I had gone to Armor Officer Candidate School, trained to be a speed-bump in the path of a Soviet attack in Germany. But I received orders to the Special Warfare Center at Ft. Bragg, and a couple of years in the 8th Special Forces converted me to the special warfare model of counter-insurgency, which makes the political, hearts 'n minds battle of even greater importance than the military battle.

While combat units in Vietnam like the 11th Cav had organizational slots for S-5 folks who specialized in the political aspects of the war, most commanders never really understood their crucial importance. Our enemies had understood this since their wars against the Japanese and French, and this is what made their victory, and our loss, inevitable. As a fellow Cav trooper put it to me recently, "It always seemed to me that the mission of the Blackhorse in the war was almost the definition of hubris. By the time you are committing an Armored Cavalry Regiment in a counter-insurgency operation, you have already lost."

After a few months of trying to implement my psy-ops/civil affairs training with the Blackhorse, I knew something was wrong, but I didn't know what. In the daily hurly-burly of MEDCAPs, tossing leaflets out of helicopters, running loudspeaker missions in the air and on the ground, and negotiating with Vietnamese authorities for school or clinic construction in the villages, there wasn't time to compare lessons from Ft. Bragg to realities in III Corps.

A month after I got to VN, Nixon announced Vietnamization, turning the war over to the ARVN, and the beginnings of US unilateral troop withdrawal. Then, during July and August we had attacks throughout our AO. During heavy fighting between US and NVA units, South Vietnamese units took little part. I remember riding to a contact to do loudspeaker appeals to the NVA to defect. On the way to the sound of the guns we passed an ARVN unit with hammocks still slung between trees, brewing tea. Vietnamization seemed a farce.

Pacification, in the form of building schools or clinics in the villes, was frustrated by corrupt village/district/province authorities, as Haponski also recounts. And no matter how hard we hammered the NVA, or how many chieu hoi leaflets we dropped or loudspeaker broadcasts we did, NVA defectors were almost nonexistent. Fire in the belly kept the enemy fighting. Our allies seemed to lack that fire completely.

Ideas win wars, not tanks, planes, and guns. Fire in the belly, not firepower, motivates soldiers, and societies, to fight longer, better, and smarter. In the famous exchange between an American and an NVA negotiator, a week before the fall of Saigon, the American said, "You know, you'll never beat us on the battlefield." The Vietnamese replied, "That may be so, but it is also irrelevant."

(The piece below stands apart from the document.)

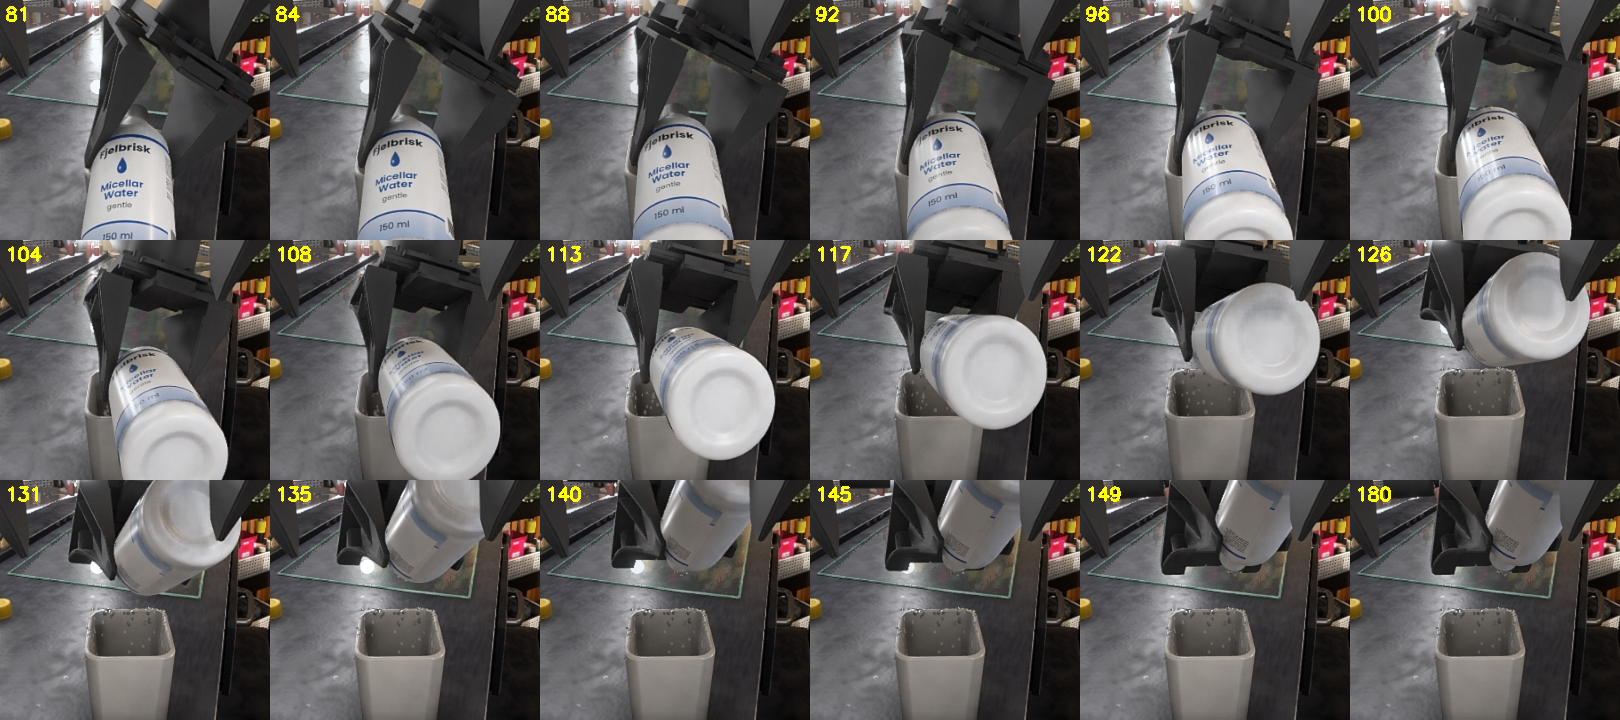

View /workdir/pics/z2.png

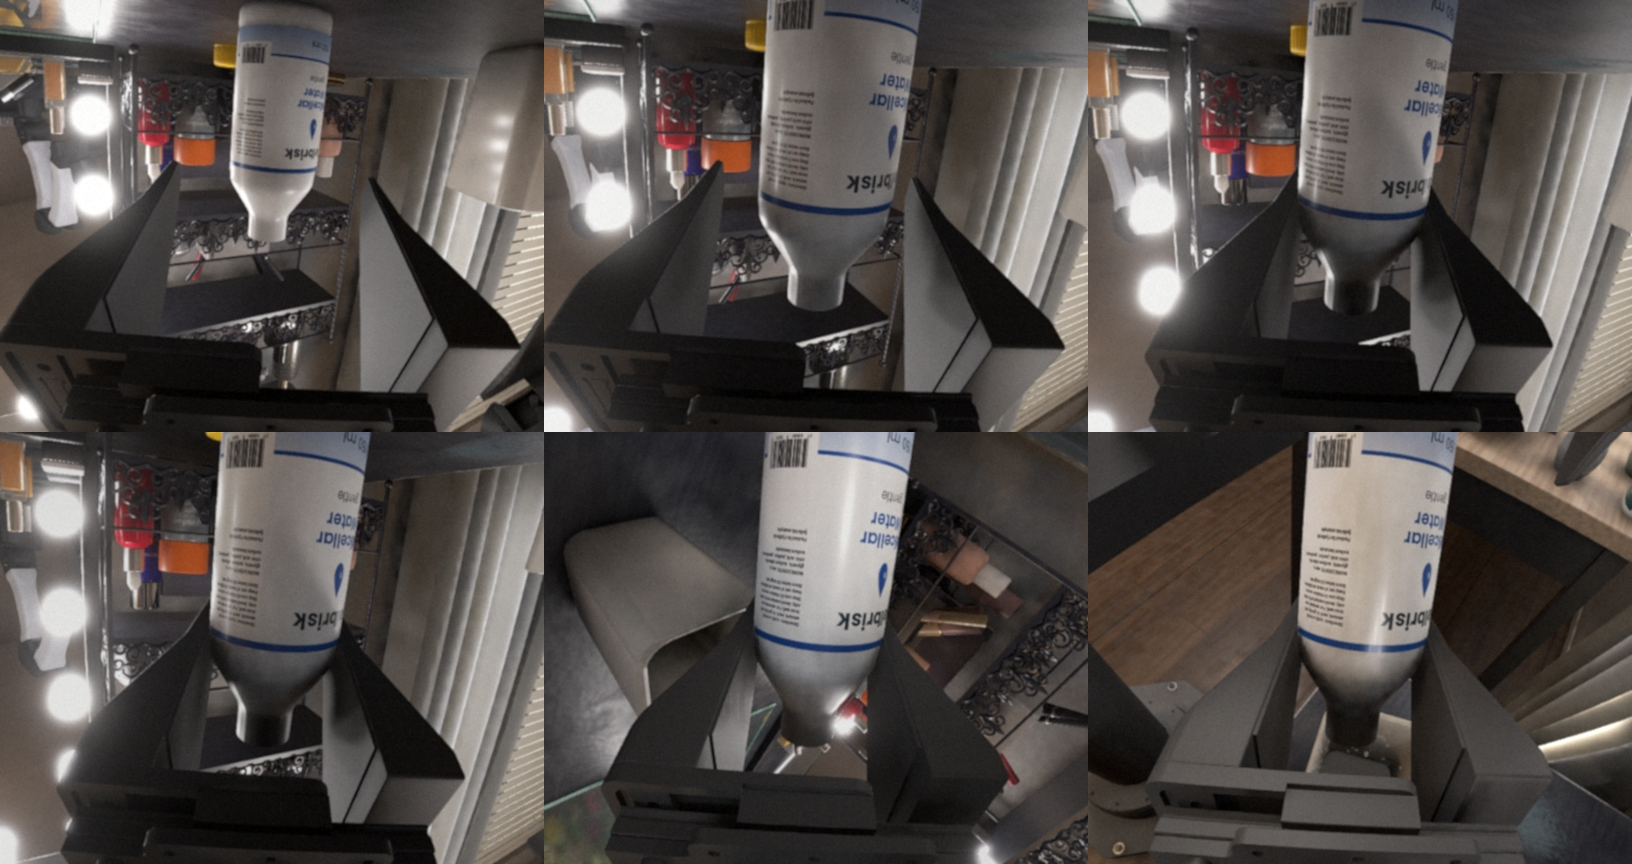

Haponski leaves it up to his readers to abstract lessons to be learned from Vietnam, other than to say that such lessons exist relevant to our current war(s) in the Middle East. He quotes "the commander of US Special Operations in the Middle East" who says, "We do not understand the movement, and until we do we are not going to defeat it . . . We have not defeated the idea. We do not even understand the idea."



Jack Mallory is a long-time VVAW member.